Prostate Problem Guide
Understanding PSA numbers
In many cases where a doctor suspects that a patient may be suffering from BPH (a benign swelling or enlargement of the prostate) a PSA prostate test will be ordered. But, just what is a PSA test?
PSA stands for prostate specific antigen which is a protein produced principally by cells within the prostate. The main role of the prostate is to produce fluid which makes up part of a man's semen and the majority of the PSA produced finds its way into this fluid. A small amount however is also released into the blood where it can be found floating freely within the blood (free PSA) or bound together with other proteins (complexed PSA, or cPSA).
The PSA test is thus a blood test to assess the level of PSA and can measure the total level of total PSA, the level of free PSA and the level of complexed PSA. When a PSA test is ordered it will normally be a total PSA test and a free PSA test or cPSA test will usually be ordered individually where the doctor considers this to be necessary.

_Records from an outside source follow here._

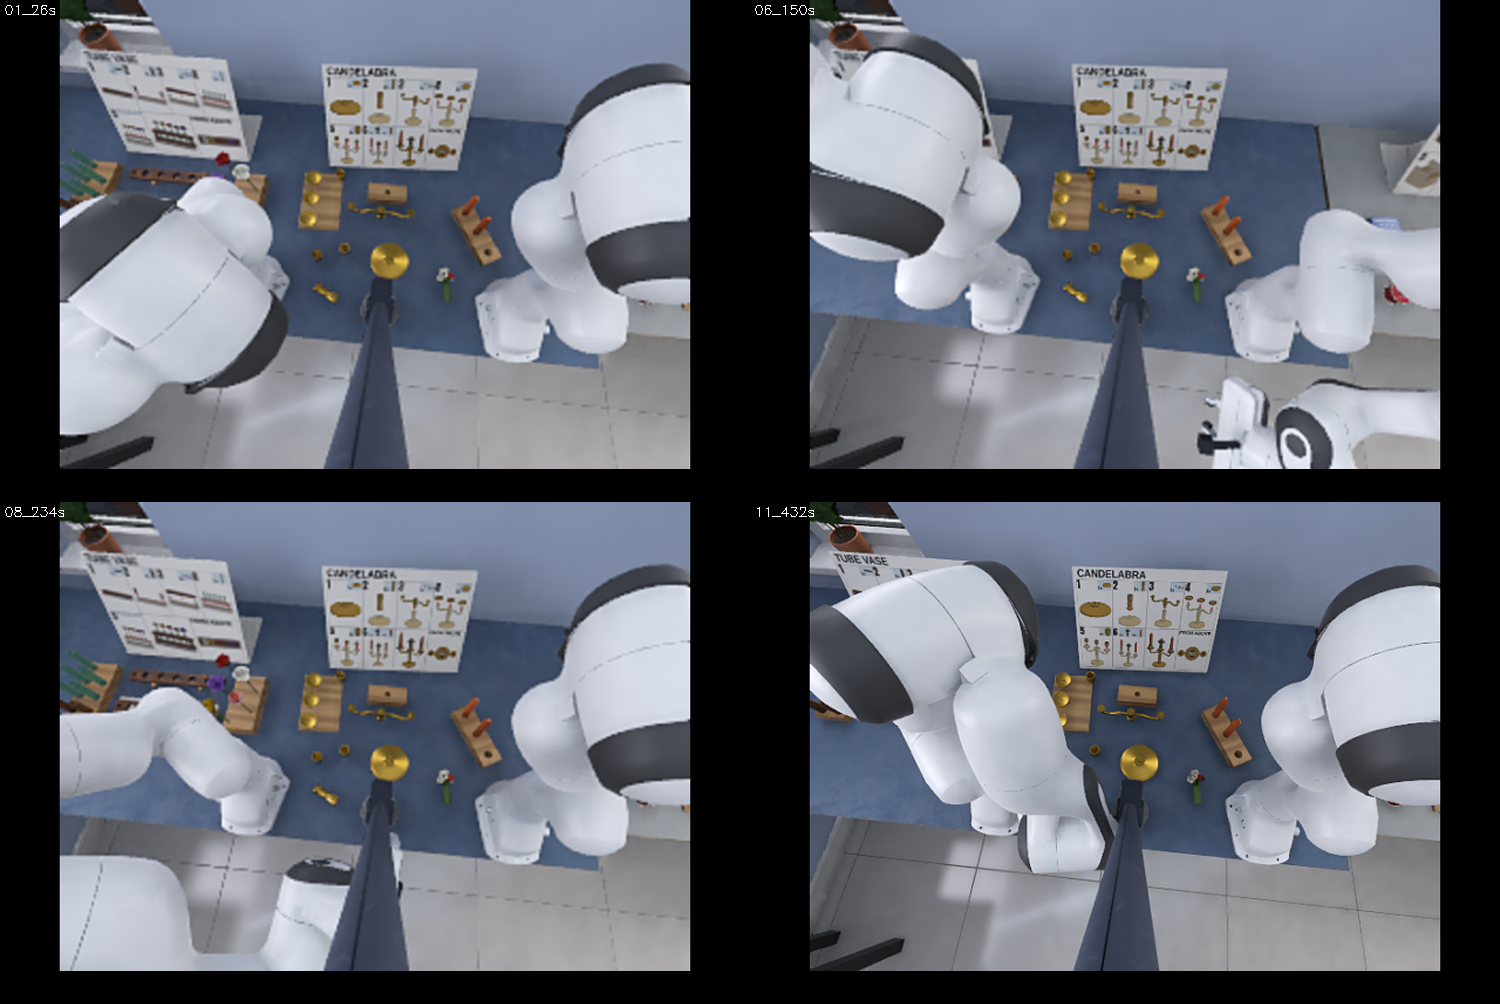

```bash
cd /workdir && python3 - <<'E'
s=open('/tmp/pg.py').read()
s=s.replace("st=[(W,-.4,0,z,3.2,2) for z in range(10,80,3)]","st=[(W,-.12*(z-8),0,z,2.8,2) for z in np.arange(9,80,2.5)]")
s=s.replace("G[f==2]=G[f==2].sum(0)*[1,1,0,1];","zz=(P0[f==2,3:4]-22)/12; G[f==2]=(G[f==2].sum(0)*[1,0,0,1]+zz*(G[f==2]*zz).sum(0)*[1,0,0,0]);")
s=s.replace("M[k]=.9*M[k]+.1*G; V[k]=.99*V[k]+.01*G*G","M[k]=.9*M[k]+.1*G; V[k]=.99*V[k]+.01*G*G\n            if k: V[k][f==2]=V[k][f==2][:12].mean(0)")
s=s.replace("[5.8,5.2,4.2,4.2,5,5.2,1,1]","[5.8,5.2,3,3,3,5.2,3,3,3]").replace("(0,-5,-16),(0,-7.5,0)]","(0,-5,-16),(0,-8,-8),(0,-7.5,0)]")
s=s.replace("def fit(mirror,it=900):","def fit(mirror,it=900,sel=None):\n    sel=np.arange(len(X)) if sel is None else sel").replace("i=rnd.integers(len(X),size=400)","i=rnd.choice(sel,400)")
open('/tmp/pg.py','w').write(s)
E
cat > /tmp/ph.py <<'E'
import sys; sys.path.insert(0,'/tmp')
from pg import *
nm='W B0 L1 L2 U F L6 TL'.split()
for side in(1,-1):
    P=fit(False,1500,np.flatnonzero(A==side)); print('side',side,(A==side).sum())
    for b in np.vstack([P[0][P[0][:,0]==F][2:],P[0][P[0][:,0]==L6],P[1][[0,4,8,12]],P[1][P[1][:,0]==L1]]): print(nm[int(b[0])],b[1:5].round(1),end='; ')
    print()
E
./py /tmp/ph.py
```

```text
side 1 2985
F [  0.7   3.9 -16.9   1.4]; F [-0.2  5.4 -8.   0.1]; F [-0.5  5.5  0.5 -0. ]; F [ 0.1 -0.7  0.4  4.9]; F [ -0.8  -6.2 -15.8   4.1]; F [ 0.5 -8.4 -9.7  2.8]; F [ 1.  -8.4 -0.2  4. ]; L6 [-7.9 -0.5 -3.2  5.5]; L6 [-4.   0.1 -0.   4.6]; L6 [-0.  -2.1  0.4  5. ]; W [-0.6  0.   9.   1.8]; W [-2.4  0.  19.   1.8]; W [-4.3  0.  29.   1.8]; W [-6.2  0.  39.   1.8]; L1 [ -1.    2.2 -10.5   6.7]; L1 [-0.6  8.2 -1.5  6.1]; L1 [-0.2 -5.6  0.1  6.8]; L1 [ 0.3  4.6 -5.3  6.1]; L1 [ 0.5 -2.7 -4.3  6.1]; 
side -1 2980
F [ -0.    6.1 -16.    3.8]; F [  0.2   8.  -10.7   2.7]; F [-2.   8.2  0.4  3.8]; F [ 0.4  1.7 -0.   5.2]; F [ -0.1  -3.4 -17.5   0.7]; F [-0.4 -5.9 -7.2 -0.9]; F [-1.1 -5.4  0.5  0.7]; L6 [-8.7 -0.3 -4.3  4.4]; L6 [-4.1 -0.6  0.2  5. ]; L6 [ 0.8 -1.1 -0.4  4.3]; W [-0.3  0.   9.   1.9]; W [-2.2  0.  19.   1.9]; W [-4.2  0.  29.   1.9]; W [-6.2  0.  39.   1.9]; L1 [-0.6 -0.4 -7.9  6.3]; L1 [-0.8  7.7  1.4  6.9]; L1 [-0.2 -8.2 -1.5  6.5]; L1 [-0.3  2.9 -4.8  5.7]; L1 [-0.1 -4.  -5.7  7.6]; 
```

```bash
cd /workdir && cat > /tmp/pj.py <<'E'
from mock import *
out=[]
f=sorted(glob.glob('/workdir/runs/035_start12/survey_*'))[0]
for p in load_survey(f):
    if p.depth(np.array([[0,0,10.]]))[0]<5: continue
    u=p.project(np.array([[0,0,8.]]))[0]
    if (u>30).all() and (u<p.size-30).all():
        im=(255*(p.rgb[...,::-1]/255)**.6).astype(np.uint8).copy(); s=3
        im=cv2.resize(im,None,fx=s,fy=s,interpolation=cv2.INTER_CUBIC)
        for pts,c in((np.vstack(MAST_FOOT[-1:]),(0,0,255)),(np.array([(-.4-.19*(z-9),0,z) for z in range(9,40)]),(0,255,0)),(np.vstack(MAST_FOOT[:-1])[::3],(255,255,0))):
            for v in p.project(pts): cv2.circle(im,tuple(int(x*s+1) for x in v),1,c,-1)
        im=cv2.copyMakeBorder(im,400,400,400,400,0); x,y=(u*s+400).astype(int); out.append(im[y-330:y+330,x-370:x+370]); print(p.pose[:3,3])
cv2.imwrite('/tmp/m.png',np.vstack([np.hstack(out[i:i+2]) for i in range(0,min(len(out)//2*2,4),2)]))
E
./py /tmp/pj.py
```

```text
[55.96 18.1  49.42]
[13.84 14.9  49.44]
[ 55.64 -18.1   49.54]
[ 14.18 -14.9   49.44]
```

(This said it is becoming increasingly common for doctors these days to order both free & total PSA tests.)
The PSA test is just one of a series of steps that a doctor will go through in order to make a diagnosis and the first and most important thing to remember is that the PSA test on its own is not used to diagnose either BPH or indeed prostate cancer. Its principal purpose is to indicate whether BPH or prostate cancer are likely so that further tests can be carried out if required.
PSA levels will vary from one individual to another and can also rise and fall with various forms of activity and in reaction to certain infections and medication. It is rare therefore that a doctor will rely on individual PSA test results and will often order several tests spread several weeks apart, before drawing any conclusions from the PSA results.
Normally PSA is present in the blood at a concentration of about 4 nanograms per milliliter, however, PSA level ranges between 4 and 10 nanograms per milliliter indicate the possible presence of prostate cancer and are a fairly good indication of the presence of BPH. If PSA numbers rise above 10 nanograms per milliliter then the doctor will normally wish to carry out further tests to determine whether or not prostate cancer is present.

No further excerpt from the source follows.